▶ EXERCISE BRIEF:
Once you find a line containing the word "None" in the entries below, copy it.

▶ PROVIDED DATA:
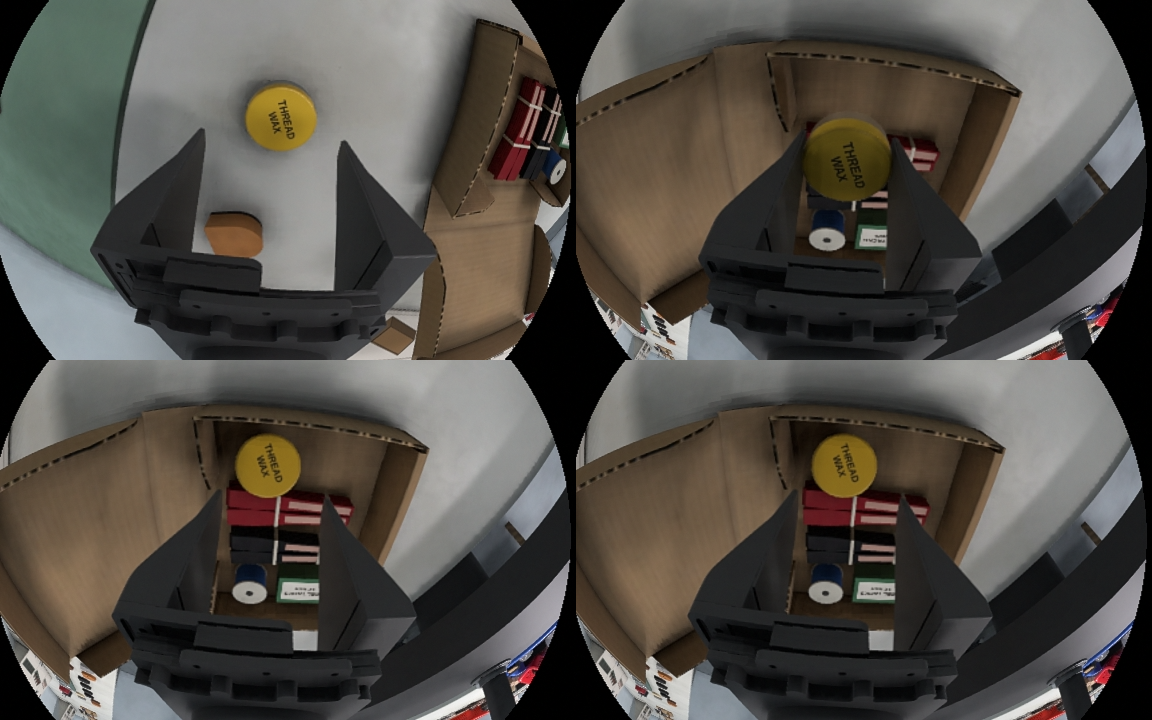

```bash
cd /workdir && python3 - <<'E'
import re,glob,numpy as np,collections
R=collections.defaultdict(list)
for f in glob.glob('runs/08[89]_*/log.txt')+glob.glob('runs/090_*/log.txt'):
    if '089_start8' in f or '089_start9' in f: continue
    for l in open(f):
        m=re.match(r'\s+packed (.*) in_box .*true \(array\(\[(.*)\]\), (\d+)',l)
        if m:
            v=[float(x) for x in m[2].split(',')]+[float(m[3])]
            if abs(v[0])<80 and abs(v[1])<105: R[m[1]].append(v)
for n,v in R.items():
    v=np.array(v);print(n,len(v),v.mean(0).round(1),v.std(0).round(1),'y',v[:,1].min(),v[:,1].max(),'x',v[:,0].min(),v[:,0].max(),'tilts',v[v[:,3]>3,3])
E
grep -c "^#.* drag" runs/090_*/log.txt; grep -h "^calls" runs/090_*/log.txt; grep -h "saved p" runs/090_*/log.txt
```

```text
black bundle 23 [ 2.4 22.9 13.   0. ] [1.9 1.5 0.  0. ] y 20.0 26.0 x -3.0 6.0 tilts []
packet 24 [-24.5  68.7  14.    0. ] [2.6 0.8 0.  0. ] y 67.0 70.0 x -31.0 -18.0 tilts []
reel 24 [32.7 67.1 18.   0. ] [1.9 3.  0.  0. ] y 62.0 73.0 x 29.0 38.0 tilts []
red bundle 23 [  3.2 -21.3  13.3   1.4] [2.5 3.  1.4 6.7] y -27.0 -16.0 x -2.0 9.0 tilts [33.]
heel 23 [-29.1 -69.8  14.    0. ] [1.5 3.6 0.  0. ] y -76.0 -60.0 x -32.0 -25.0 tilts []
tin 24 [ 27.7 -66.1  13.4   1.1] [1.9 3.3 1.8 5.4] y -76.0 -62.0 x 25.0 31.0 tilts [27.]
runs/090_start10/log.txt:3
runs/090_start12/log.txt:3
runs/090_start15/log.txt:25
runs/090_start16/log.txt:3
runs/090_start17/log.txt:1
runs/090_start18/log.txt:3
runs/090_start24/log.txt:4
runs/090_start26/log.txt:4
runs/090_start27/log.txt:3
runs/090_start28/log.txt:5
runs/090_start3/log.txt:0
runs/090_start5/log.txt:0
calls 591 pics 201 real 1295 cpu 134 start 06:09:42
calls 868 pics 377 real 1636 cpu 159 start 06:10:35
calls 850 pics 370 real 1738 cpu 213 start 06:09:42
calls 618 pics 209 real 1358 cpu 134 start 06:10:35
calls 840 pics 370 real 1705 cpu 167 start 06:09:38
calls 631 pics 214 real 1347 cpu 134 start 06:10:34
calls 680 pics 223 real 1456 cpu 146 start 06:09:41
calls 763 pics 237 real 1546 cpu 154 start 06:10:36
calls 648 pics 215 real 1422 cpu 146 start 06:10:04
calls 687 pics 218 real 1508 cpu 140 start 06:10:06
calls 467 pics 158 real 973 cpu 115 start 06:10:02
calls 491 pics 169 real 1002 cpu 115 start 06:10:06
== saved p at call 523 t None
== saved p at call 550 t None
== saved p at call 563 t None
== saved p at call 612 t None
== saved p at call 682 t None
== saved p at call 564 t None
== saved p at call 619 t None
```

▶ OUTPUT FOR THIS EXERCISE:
== saved p at call 523 t None
== saved p at call 550 t None
== saved p at call 563 t None
== saved p at call 612 t None
== saved p at call 682 t None
== saved p at call 564 t None
== saved p at call 619 t None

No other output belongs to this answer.